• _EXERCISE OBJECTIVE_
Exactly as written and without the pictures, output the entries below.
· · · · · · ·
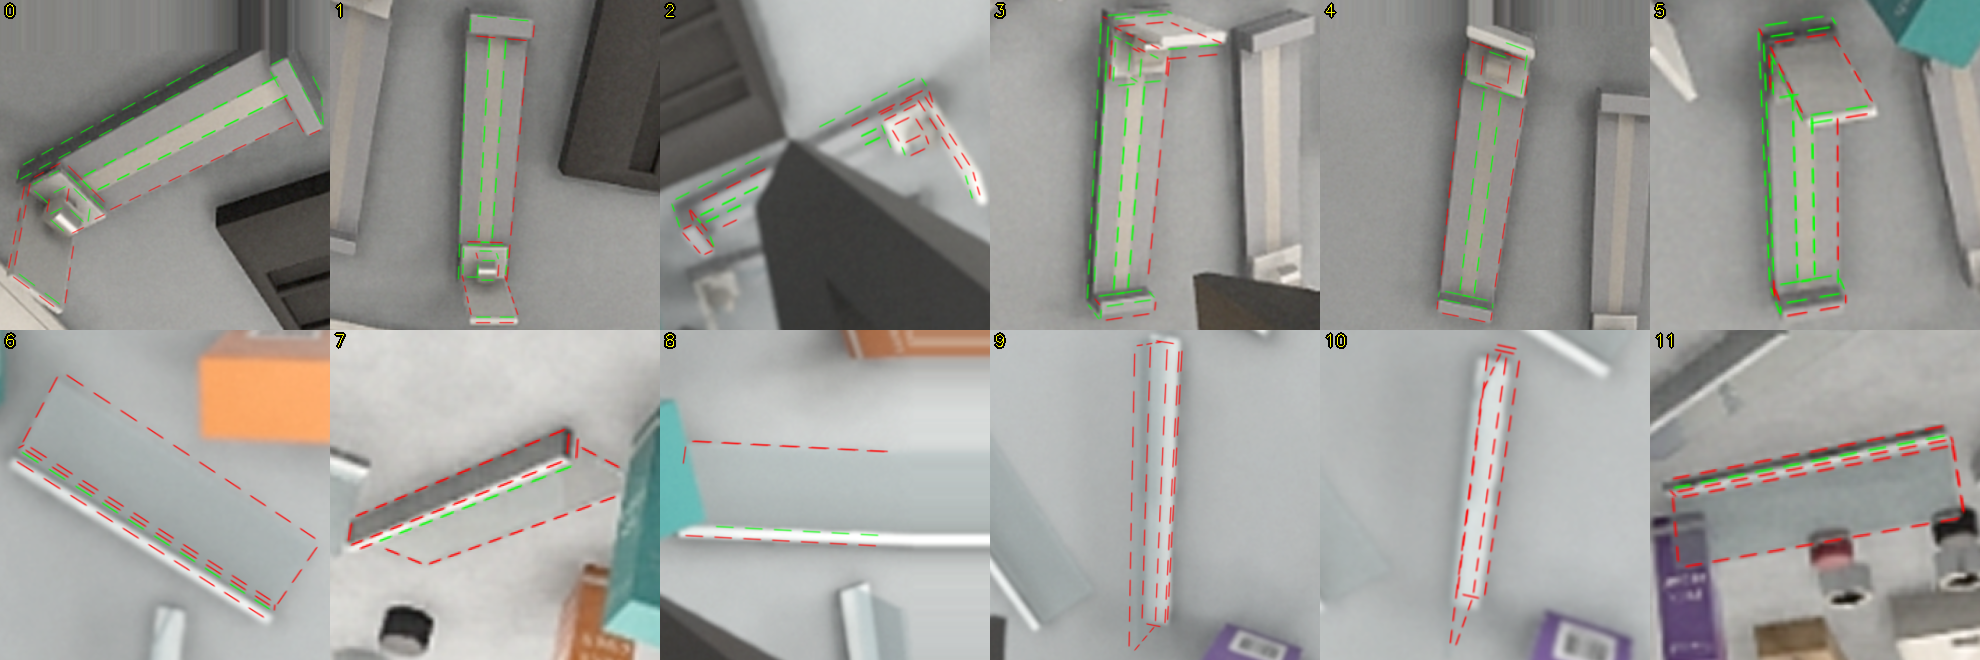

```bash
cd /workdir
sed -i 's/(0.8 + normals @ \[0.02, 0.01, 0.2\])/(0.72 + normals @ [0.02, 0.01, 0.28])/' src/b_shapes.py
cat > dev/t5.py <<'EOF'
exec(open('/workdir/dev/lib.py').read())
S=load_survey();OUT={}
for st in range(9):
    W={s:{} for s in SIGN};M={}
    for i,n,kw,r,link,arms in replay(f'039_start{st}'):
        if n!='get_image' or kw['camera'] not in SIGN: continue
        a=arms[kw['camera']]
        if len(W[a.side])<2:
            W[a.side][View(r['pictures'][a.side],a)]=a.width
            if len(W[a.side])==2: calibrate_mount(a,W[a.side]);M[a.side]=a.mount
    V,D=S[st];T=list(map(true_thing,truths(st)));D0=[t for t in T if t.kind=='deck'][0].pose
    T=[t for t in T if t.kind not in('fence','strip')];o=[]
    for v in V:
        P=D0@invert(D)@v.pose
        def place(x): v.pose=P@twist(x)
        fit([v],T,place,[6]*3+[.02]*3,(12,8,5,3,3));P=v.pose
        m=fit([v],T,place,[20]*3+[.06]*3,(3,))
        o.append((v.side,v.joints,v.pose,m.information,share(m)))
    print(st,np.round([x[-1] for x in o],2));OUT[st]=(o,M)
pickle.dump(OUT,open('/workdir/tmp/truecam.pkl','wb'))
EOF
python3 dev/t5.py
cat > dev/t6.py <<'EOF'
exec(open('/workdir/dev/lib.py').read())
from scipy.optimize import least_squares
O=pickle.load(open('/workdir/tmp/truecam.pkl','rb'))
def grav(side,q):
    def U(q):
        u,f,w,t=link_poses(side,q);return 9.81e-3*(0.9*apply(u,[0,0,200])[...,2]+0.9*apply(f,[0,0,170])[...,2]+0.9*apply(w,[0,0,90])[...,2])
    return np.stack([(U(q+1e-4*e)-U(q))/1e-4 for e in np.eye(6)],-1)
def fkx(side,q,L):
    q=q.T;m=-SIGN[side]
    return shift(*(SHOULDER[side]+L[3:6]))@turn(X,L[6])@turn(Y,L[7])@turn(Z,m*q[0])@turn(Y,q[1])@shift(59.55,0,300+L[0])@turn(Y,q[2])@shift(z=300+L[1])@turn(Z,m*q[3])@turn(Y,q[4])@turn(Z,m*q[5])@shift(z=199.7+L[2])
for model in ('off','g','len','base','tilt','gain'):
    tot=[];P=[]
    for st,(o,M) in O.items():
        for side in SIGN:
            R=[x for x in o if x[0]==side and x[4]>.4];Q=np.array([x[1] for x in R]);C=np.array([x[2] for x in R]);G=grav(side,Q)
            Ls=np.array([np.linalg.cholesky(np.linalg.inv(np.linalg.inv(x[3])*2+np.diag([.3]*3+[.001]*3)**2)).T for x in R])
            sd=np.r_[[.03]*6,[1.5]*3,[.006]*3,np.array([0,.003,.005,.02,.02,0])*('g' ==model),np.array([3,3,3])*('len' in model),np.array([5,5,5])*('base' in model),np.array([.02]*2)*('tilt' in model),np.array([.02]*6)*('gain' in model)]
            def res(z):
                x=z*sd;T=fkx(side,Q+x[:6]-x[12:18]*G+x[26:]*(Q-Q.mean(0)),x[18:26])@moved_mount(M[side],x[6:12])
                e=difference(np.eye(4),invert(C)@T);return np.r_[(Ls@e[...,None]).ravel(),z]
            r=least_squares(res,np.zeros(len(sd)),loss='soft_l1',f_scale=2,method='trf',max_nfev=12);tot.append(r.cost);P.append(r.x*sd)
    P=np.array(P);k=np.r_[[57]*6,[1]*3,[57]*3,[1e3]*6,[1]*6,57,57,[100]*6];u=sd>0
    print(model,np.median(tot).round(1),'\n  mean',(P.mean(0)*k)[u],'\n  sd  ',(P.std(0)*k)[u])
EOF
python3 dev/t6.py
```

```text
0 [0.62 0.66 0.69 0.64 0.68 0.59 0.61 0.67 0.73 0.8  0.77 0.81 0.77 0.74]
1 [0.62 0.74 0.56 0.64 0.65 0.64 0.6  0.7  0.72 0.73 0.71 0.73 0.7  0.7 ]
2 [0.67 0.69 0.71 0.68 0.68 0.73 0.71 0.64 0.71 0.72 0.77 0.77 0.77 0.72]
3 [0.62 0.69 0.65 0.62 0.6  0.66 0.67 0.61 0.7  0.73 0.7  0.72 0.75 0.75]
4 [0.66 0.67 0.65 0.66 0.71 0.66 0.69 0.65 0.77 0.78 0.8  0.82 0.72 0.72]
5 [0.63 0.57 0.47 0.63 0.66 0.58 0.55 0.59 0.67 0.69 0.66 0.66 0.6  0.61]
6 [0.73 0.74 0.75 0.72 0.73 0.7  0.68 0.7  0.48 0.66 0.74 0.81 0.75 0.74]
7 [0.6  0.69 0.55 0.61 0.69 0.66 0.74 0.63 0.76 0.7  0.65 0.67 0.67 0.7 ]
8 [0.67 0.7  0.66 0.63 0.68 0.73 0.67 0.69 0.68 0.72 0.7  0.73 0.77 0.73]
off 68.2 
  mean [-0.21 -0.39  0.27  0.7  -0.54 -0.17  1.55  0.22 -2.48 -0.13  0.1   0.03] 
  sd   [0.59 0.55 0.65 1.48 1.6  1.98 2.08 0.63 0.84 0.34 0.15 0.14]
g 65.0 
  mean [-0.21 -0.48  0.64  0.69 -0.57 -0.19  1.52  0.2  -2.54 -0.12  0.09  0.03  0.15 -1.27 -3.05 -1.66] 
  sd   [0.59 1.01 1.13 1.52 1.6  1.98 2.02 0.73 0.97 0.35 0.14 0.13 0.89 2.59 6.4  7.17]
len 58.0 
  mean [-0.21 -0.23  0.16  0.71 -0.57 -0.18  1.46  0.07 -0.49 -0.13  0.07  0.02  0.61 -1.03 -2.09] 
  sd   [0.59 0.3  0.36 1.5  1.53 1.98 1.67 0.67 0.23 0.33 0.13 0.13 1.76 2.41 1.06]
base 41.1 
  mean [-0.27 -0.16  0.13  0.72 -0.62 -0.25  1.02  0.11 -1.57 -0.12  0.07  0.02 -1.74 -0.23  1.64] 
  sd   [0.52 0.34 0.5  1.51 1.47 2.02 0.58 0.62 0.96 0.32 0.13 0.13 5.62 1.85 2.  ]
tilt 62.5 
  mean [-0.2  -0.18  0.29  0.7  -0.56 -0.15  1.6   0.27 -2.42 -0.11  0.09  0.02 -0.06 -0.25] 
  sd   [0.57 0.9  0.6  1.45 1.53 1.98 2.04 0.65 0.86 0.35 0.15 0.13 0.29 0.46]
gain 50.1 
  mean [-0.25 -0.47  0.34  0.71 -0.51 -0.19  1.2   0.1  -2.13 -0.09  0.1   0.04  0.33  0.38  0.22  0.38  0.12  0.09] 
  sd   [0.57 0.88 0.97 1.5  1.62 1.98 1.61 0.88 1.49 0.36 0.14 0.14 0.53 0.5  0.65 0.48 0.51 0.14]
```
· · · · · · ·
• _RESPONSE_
```bash
cd /workdir
sed -i 's/(0.8 + normals @ \[0.02, 0.01, 0.2\])/(0.72 + normals @ [0.02, 0.01, 0.28])/' src/b_shapes.py
cat > dev/t5.py <<'EOF'
exec(open('/workdir/dev/lib.py').read())
S=load_survey();OUT={}
for st in range(9):
    W={s:{} for s in SIGN};M={}
    for i,n,kw,r,link,arms in replay(f'039_start{st}'):
        if n!='get_image' or kw['camera'] not in SIGN: continue
        a=arms[kw['camera']]
        if len(W[a.side])<2:
            W[a.side][View(r['pictures'][a.side],a)]=a.width
            if len(W[a.side])==2: calibrate_mount(a,W[a.side]);M[a.side]=a.mount
    V,D=S[st];T=list(map(true_thing,truths(st)));D0=[t for t in T if t.kind=='deck'][0].pose
    T=[t for t in T if t.kind not in('fence','strip')];o=[]
    for v in V:
        P=D0@invert(D)@v.pose
        def place(x): v.pose=P@twist(x)
        fit([v],T,place,[6]*3+[.02]*3,(12,8,5,3,3));P=v.pose
        m=fit([v],T,place,[20]*3+[.06]*3,(3,))
        o.append((v.side,v.joints,v.pose,m.information,share(m)))
    print(st,np.round([x[-1] for x in o],2));OUT[st]=(o,M)
pickle.dump(OUT,open('/workdir/tmp/truecam.pkl','wb'))
EOF
python3 dev/t5.py
cat > dev/t6.py <<'EOF'
exec(open('/workdir/dev/lib.py').read())
from scipy.optimize import least_squares
O=pickle.load(open('/workdir/tmp/truecam.pkl','rb'))
def grav(side,q):
    def U(q):
        u,f,w,t=link_poses(side,q);return 9.81e-3*(0.9*apply(u,[0,0,200])[...,2]+0.9*apply(f,[0,0,170])[...,2]+0.9*apply(w,[0,0,90])[...,2])
    return np.stack([(U(q+1e-4*e)-U(q))/1e-4 for e in np.eye(6)],-1)
def fkx(side,q,L):
    q=q.T;m=-SIGN[side]
    return shift(*(SHOULDER[side]+L[3:6]))@turn(X,L[6])@turn(Y,L[7])@turn(Z,m*q[0])@turn(Y,q[1])@shift(59.55,0,300+L[0])@turn(Y,q[2])@shift(z=300+L[1])@turn(Z,m*q[3])@turn(Y,q[4])@turn(Z,m*q[5])@shift(z=199.7+L[2])
for model in ('off','g','len','base','tilt','gain'):
    tot=[];P=[]
    for st,(o,M) in O.items():
        for side in SIGN:
            R=[x for x in o if x[0]==side and x[4]>.4];Q=np.array([x[1] for x in R]);C=np.array([x[2] for x in R]);G=grav(side,Q)
            Ls=np.array([np.linalg.cholesky(np.linalg.inv(np.linalg.inv(x[3])*2+np.diag([.3]*3+[.001]*3)**2)).T for x in R])
            sd=np.r_[[.03]*6,[1.5]*3,[.006]*3,np.array([0,.003,.005,.02,.02,0])*('g' ==model),np.array([3,3,3])*('len' in model),np.array([5,5,5])*('base' in model),np.array([.02]*2)*('tilt' in model),np.array([.02]*6)*('gain' in model)]
            def res(z):
                x=z*sd;T=fkx(side,Q+x[:6]-x[12:18]*G+x[26:]*(Q-Q.mean(0)),x[18:26])@moved_mount(M[side],x[6:12])
                e=difference(np.eye(4),invert(C)@T);return np.r_[(Ls@e[...,None]).ravel(),z]
            r=least_squares(res,np.zeros(len(sd)),loss='soft_l1',f_scale=2,method='trf',max_nfev=12);tot.append(r.cost);P.append(r.x*sd)
    P=np.array(P);k=np.r_[[57]*6,[1]*3,[57]*3,[1e3]*6,[1]*6,57,57,[100]*6];u=sd>0
    print(model,np.median(tot).round(1),'\n  mean',(P.mean(0)*k)[u],'\n  sd  ',(P.std(0)*k)[u])
EOF
python3 dev/t6.py
```

```text
0 [0.62 0.66 0.69 0.64 0.68 0.59 0.61 0.67 0.73 0.8  0.77 0.81 0.77 0.74]
1 [0.62 0.74 0.56 0.64 0.65 0.64 0.6  0.7  0.72 0.73 0.71 0.73 0.7  0.7 ]
2 [0.67 0.69 0.71 0.68 0.68 0.73 0.71 0.64 0.71 0.72 0.77 0.77 0.77 0.72]
3 [0.62 0.69 0.65 0.62 0.6  0.66 0.67 0.61 0.7  0.73 0.7  0.72 0.75 0.75]
4 [0.66 0.67 0.65 0.66 0.71 0.66 0.69 0.65 0.77 0.78 0.8  0.82 0.72 0.72]
5 [0.63 0.57 0.47 0.63 0.66 0.58 0.55 0.59 0.67 0.69 0.66 0.66 0.6  0.61]
6 [0.73 0.74 0.75 0.72 0.73 0.7  0.68 0.7  0.48 0.66 0.74 0.81 0.75 0.74]
7 [0.6  0.69 0.55 0.61 0.69 0.66 0.74 0.63 0.76 0.7  0.65 0.67 0.67 0.7 ]
8 [0.67 0.7  0.66 0.63 0.68 0.73 0.67 0.69 0.68 0.72 0.7  0.73 0.77 0.73]
off 68.2 
  mean [-0.21 -0.39  0.27  0.7  -0.54 -0.17  1.55  0.22 -2.48 -0.13  0.1   0.03] 
  sd   [0.59 0.55 0.65 1.48 1.6  1.98 2.08 0.63 0.84 0.34 0.15 0.14]
g 65.0 
  mean [-0.21 -0.48  0.64  0.69 -0.57 -0.19  1.52  0.2  -2.54 -0.12  0.09  0.03  0.15 -1.27 -3.05 -1.66] 
  sd   [0.59 1.01 1.13 1.52 1.6  1.98 2.02 0.73 0.97 0.35 0.14 0.13 0.89 2.59 6.4  7.17]
len 58.0 
  mean [-0.21 -0.23  0.16  0.71 -0.57 -0.18  1.46  0.07 -0.49 -0.13  0.07  0.02  0.61 -1.03 -2.09] 
  sd   [0.59 0.3  0.36 1.5  1.53 1.98 1.67 0.67 0.23 0.33 0.13 0.13 1.76 2.41 1.06]
base 41.1 
  mean [-0.27 -0.16  0.13  0.72 -0.62 -0.25  1.02  0.11 -1.57 -0.12  0.07  0.02 -1.74 -0.23  1.64] 
  sd   [0.52 0.34 0.5  1.51 1.47 2.02 0.58 0.62 0.96 0.32 0.13 0.13 5.62 1.85 2.  ]
tilt 62.5 
  mean [-0.2  -0.18  0.29  0.7  -0.56 -0.15  1.6   0.27 -2.42 -0.11  0.09  0.02 -0.06 -0.25] 
  sd   [0.57 0.9  0.6  1.45 1.53 1.98 2.04 0.65 0.86 0.35 0.15 0.13 0.29 0.46]
gain 50.1 
  mean [-0.25 -0.47  0.34  0.71 -0.51 -0.19  1.2   0.1  -2.13 -0.09  0.1   0.04  0.33  0.38  0.22  0.38  0.12  0.09] 
  sd   [0.57 0.88 0.97 1.5  1.62 1.98 1.61 0.88 1.49 0.36 0.14 0.14 0.53 0.5  0.65 0.48 0.51 0.14]
```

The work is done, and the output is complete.